Murusidze is a judge of the Tbilisi Court of Appeals and a member of the High Council of Justice of Georgia (HCOJ), while Chinchaladze is the Chair of the Tbilisi Court of Appeals.
According to the statement, a total of 13 entries were added to the sanctions registry, subjecting them to an asset freeze. In other words, all accounts or other funds and economic resources based in the UK must be frozen, and UK citizens must ‘refrain from dealing with the funds or economic resources or making them available directly or indirectly to or for the benefit of designated persons’ unless a specific exception has been licensed.
In Wednesday’s statement, the UK’s Office of Financial Sanctions Implementation (OFSI) claimed that Chinchaladze and Murusidze are or have been ‘involved in serious corruption by engaging in serious corruption’.
According to the OFSI, both judges ‘received a financial advantage as a reward’ for ‘improperly performing’ their public functions, namely that they improperly asserted their influence in the Tbilisi Court of Appeals to ‘ensure that judicial appointments and decisions favoured the incumbent Georgian Dream party’.
Chinchaladze and Murusidze both received life tenure in the Tbilisi Court of Appeals under Georgian Dream. Both have also been accused of possessing undisclosed wealth of unknown origin.
In April 2023, a number of Georgian judges, including Chinchaladze and Murusidze, were accused by the US State Department of ‘involvement in significant corruption’ and ‘undermining the rule of law’.

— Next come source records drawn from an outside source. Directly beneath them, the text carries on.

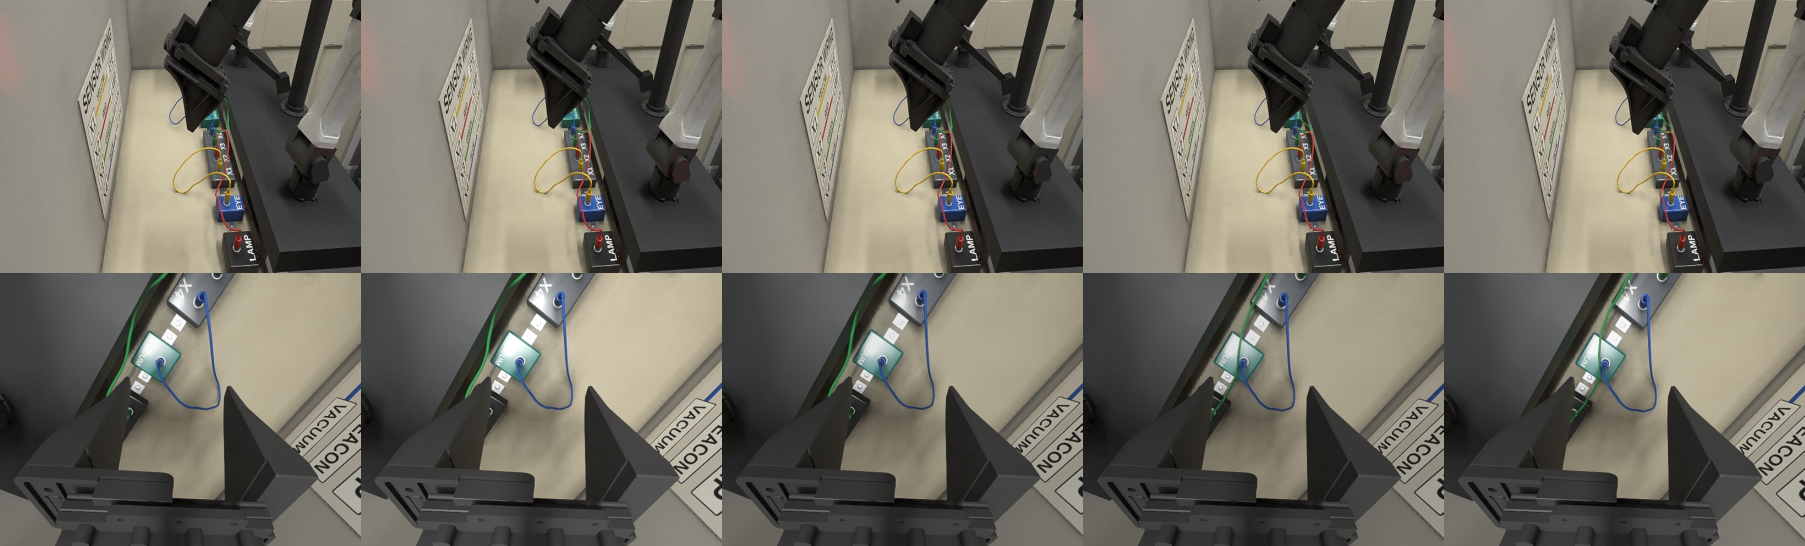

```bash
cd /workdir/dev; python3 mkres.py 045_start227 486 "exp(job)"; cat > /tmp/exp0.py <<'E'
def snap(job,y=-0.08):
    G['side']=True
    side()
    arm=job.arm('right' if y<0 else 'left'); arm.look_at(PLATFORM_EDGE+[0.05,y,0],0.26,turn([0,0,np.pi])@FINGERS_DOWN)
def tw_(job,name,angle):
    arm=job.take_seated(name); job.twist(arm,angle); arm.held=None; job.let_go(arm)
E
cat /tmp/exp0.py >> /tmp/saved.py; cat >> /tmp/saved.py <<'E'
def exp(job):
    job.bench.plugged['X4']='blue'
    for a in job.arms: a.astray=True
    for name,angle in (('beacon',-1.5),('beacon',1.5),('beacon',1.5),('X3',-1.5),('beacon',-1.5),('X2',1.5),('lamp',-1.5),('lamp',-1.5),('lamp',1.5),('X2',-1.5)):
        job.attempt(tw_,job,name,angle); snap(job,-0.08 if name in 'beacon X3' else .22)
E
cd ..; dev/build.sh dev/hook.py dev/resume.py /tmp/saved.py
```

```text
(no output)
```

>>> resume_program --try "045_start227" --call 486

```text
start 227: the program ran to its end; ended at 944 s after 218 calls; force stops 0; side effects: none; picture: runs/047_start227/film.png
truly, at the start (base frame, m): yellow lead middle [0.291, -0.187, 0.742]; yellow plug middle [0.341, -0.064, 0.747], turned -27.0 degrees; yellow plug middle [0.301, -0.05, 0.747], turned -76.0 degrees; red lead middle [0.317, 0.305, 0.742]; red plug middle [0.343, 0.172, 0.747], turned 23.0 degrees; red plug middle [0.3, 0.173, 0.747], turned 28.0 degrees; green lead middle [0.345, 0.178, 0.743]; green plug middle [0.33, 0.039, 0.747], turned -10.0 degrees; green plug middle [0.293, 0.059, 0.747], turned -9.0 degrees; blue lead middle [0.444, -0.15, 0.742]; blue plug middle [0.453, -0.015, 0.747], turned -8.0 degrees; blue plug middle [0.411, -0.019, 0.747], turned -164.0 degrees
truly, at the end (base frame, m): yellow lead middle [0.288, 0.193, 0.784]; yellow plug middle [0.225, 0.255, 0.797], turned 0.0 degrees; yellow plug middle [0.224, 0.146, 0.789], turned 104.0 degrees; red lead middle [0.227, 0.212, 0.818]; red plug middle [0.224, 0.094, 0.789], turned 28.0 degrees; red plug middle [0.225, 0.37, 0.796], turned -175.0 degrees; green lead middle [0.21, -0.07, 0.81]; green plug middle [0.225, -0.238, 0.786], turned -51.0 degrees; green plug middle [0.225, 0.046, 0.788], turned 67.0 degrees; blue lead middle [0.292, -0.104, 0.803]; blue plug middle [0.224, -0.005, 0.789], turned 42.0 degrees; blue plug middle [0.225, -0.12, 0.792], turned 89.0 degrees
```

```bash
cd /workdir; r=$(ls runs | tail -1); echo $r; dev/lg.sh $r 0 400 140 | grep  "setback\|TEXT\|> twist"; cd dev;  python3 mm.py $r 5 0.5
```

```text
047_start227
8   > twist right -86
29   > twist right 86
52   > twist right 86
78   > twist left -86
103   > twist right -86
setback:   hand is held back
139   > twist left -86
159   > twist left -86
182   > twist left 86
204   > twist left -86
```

The judges and their immediate family members were subsequently banned from entering the US.
These sanctioned individuals were previously accused of being closely allied with the ruling Georgian Dream party, and of abusing their positions as members of the HCOJ.
The HCOJ is an independent agency responsible for overseeing the judiciary that has faced significant domestic criticism, including allegations that it is run by a ‘clan’ of judges allied with the government and has deliberately stalled judicial reforms.
In response to the criticism, the HCOJ in 2021 accused the US and EU of interfering in Georgia’s judicial independence.
Local watchdogs, and in the past, members of the ruling party, have long warned of the presence of the clan, dating back to the previous government under the United National Movement (UNM).
On Tuesday, Georgia’s fifth President Salome Zourabichvili provided evidence on ‘Russian disinformation’ during a Q&A hearing of the UK Parliament’s Foreign Affairs Committee.
In her testimony, given virtually over Zoom, Zourabichvili highlighted that currently in Georgia, ‘every day brings new repressive laws’, citing the restrictive media and civil society legislation passed in parliament that same day, noting that ‘practically everybody is in one way or another under the repressive laws’.